Has all this recounting of the rich and diverse history of pubs left you thirsty for more? Here is our pick of London pubs from Public House to try; venues with a strong personality, architectural interest and a well-maintained, authentic feel. 
 

  • The Seven Stars, Holborn (WC2A 2JB)
    Artfully ramshackle 17th-century alehouse, it was bought by new-model landlady and cook Roxy Beaujolais in 2001. Her husband, the architect Nathan Silver (co-author with Charles Jencks of Adhocism), redesigned the interiors, not that you’d really notice.
     
  • The Fox and Anchor, Smithfields (EC1M 6AA)

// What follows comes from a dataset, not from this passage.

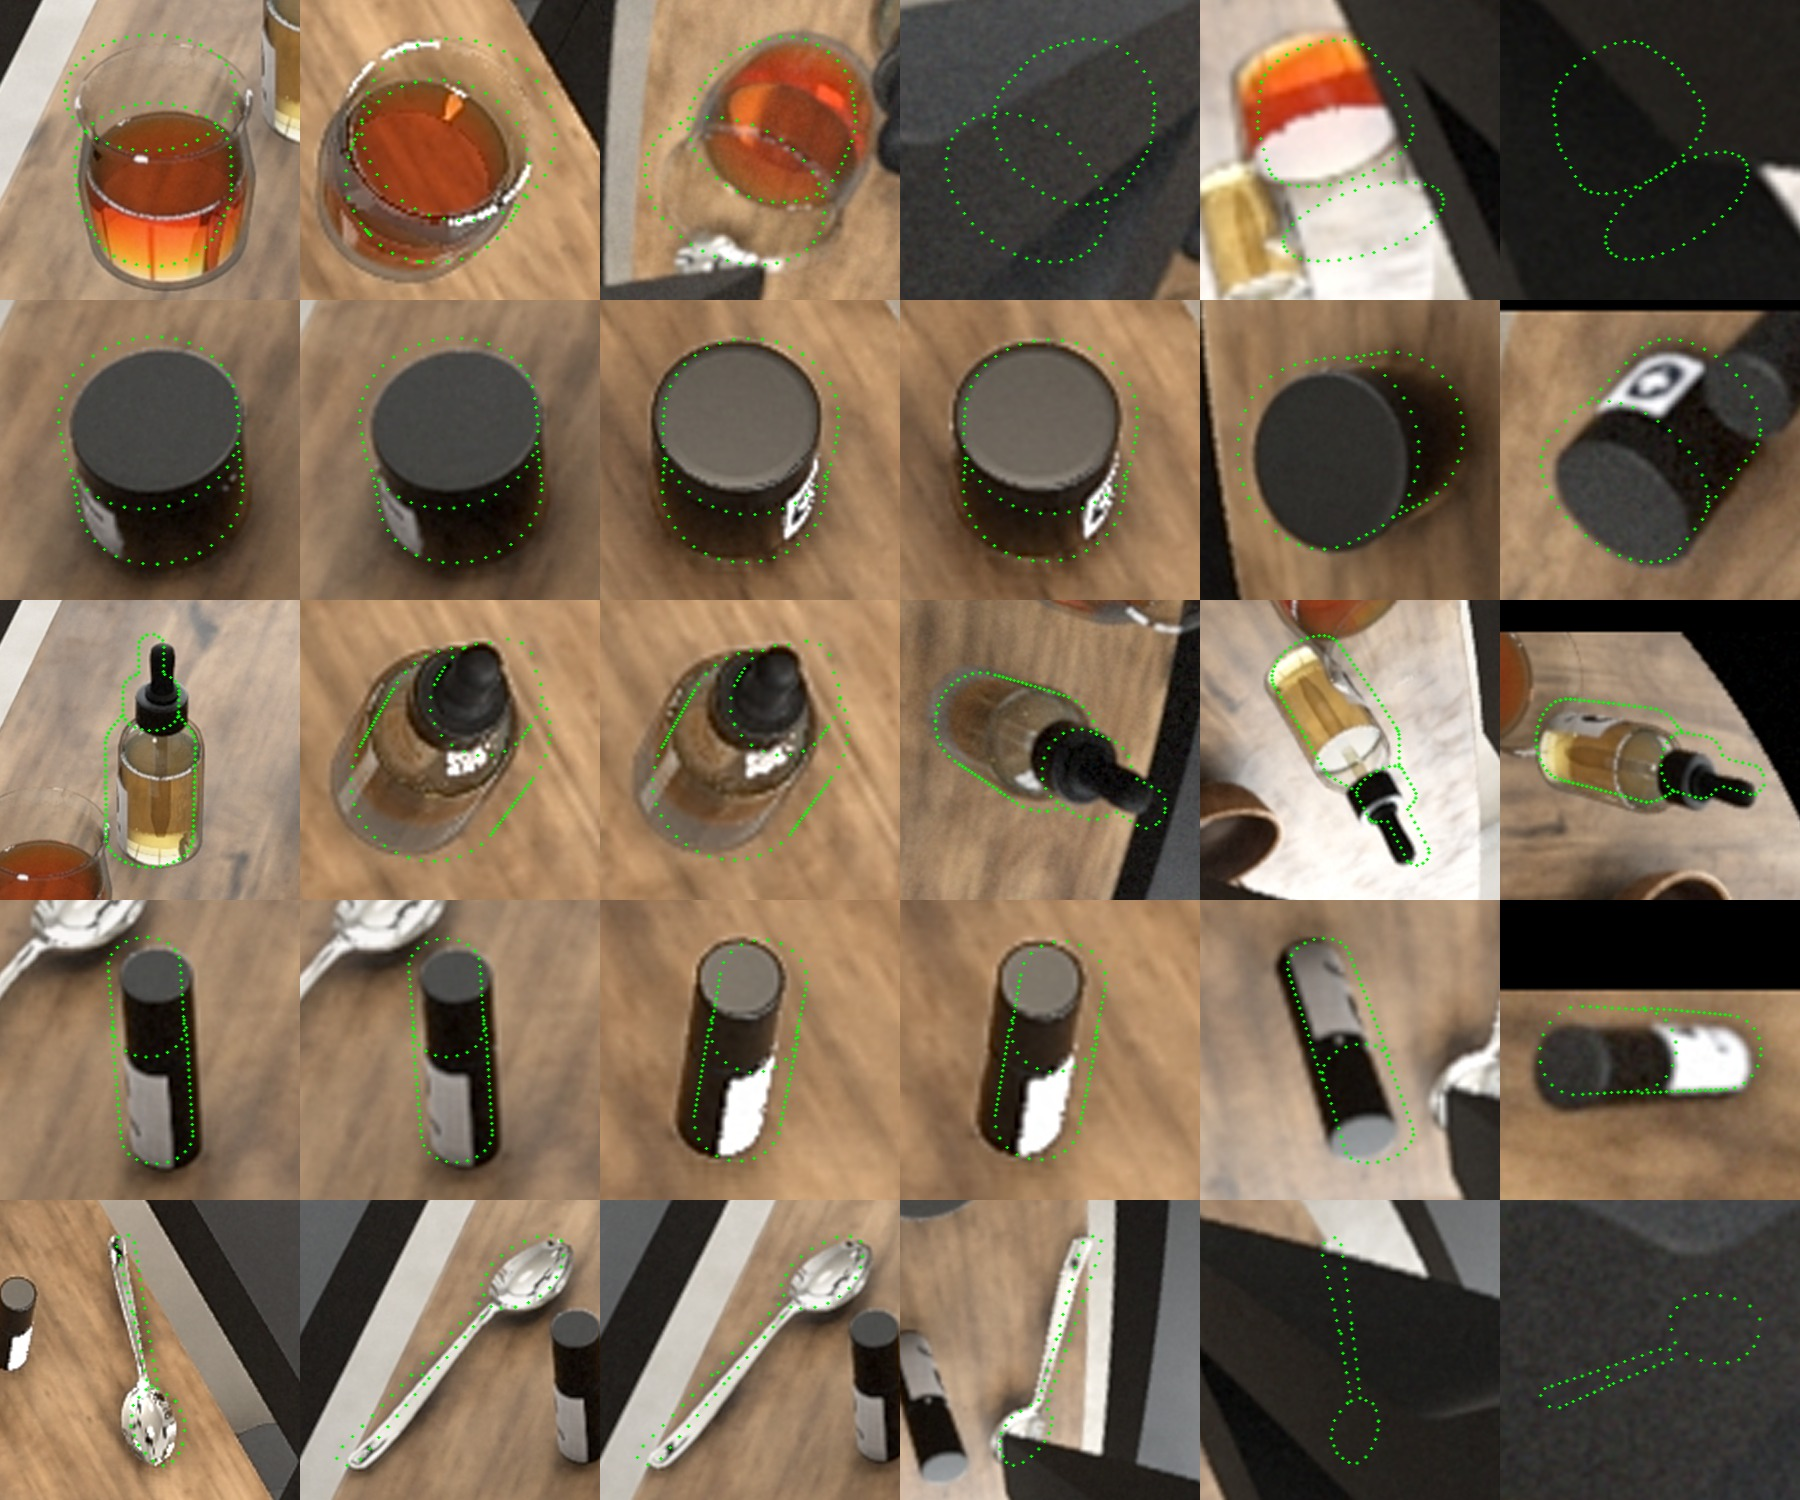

    Once an early opener serving the butchers of the nearby meat market, the Fox and Anchor features a tiled, Art Nouveau exterior and private wooden booths on the inside.
     
  • The Atlas, Fulham (SW6 1RX)
    Wonderfully intact 1930s Truman Brewery interiors
     
  • The Queen Adelaide, Hackney (E2 9ED) 
    Shoreditch’s George & Dragon had been an ephemera-stuffed celebration of queer nightlife for 13 years when it closed in 2015. Luckily its managers quickly found a new home deeper into Hackney at the Queen Adelaide and took their ephemera and devoted revellers with them.
     
  • The Golden Anchor, Nunhead (SE15 2DX)
    A long-time favourite of south London’s Caribbean and British-Caribbean community, The Golden Anchor has been run by the indomitable Lana Bewry since 1998 and offers a Jerk-accented menu, runs open mic nights and is a popular spot for devoted dominoes players. 
     
  • The Shakespeare’s Head, Islington (EC1R 1XA)
    A tiny red-brick box just round the corner from Sadler’s Wells theatre. Built in the early 1960s with an interior that has changed little since.
     
  • The Little Green Dragon, Winchmore Hill (N21 2AD)
    In 2015 the original Green Dragon became a supermarket. Within two years, the small but lovingly formed Little Green Dragon micro-pub had opened nearby.